Dunque: bonsoir, Ruta.
Ora, ti prego d’armarti d’infinita pazienza, ma al momento ho serissimissime difficoltà a mettere in fila due pensieri in croce, o almeno, ho più difficoltà del solito. Mia dislessia permettendo, però, tu con questa… questa… cavolo, come la chiamo? Ehm, “meraviglia” (può andare?) mi hai tolto tutte le parole. Anzi, pure di più, mi hai tolto un po’ tutto: mi hai scombussolato per bene, sai? Come quando scivoli o manchi un gradino e due secondi dopo ti ritrovi per terra, senza capire cosa sia capitato e perché tu abbia male un po’ dappertutto. Ecco, più o meno è quello che è successo a me (e tralascia io abbia la stessa atleticità di Homer Simpson) e non stavo leggendo dall’iPhone (che tra l’altro non ho; ho un Samsung rosa che non mi regge neanche Wazzup!, d’oh): ero seduta alla scrivania, ma ci sono rimasta lì, secca come uno stoccafisso. A parte quest’affascinante immagine, davvero, mi hai lasciato interdetta fino alla fine.

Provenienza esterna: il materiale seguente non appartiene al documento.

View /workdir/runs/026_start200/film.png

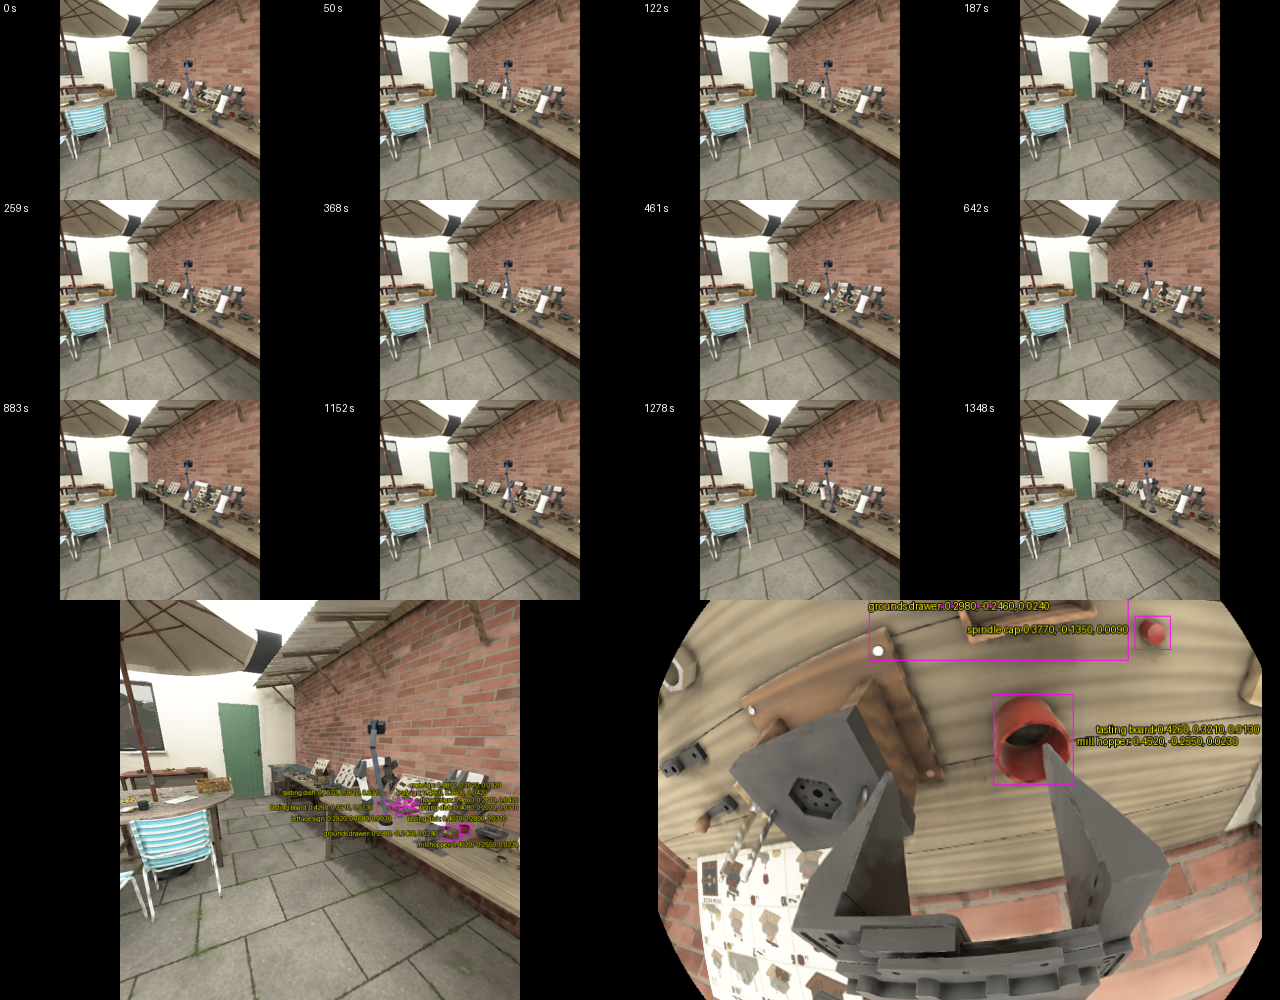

Dunque, potrei iniziare a parlare d’idea, spunti, trama, IC, plausibilità e chissà cos’altro, ma mi parrebbe di trattare argomenti tutti, sì, presenti e ponderati con stile, senza però riuscire a centrare quella che è la potenza autentica della storia; perché c’è tutto questo eppure non è questo ad avermi scombussolato, ma altro. Scusami se non faccio un discorso sensato, ma vado molto a sensazioni, a impressioni, perché a mio avviso sono queste la vera forza del tuo scritto: che colpisce e colpisce con un’eleganza e una discrezione tali da farmi tuttora storcere il naso a parlare di semplice “forza”. C’è un impatto devastante dopo e durante la lettura, tipo un costante senso di disagio, che non riesco però a ricondurre a nulla di preciso: saranno le immagini evocative, le descrizioni splendide – più di sentimenti, di emozioni che di realtà oggettive –, sarà questo clima un po’ onirico – tipo del dormiveglia, quando vedi cose stranissime e non riesci bene a capire se sei sveglio o stai ancora dormendo –, sarà questa commozione per un lutto, un dramma muto, che serpeggia lungo tutto il racconto, e sicuramente dipende anche dalla tua abilità scrittoria (che mi pare incontestabile); forse è per tutte queste ragioni o forse è per altro ancora, ma il risultato è un acutissimo senso di malessere (ho provato quasi un disturbo fisico, sai? – si stacca una mano –). E voluto o non voluto che fosse, a te vanno tutti i complimenti per essere riuscita a rendere in parola, in immagini, la devastazione della perdita: perdita di persone amate e con esse di obiettivi, di senso della realtà; c’è proprio un male di vivere che ti paralizza sul posto. La cosa terribile (in senso positivo), però, è che non esplode mai: il dramma resta muto, silenzioso per tutta la lettura, un po’ come negli incubi, quando vorresti correre, ma non ce la fai, o in cui vorresti gridare e ti svegli con l’urlo ancora incastrato in gola. Ed è proprio lì la forza, la potenza devastante: che non esplode, non c’è la catarsi, non c’è il boom liberatorio, ma rimane sempre lì, non se ne va, e alla fine sfuma; si sgonfia ma senza botto e penso derivi da questo il male (male inteso come dolore); è così sottile che s’incastra sotto pelle dove non riesci più a toglierlo.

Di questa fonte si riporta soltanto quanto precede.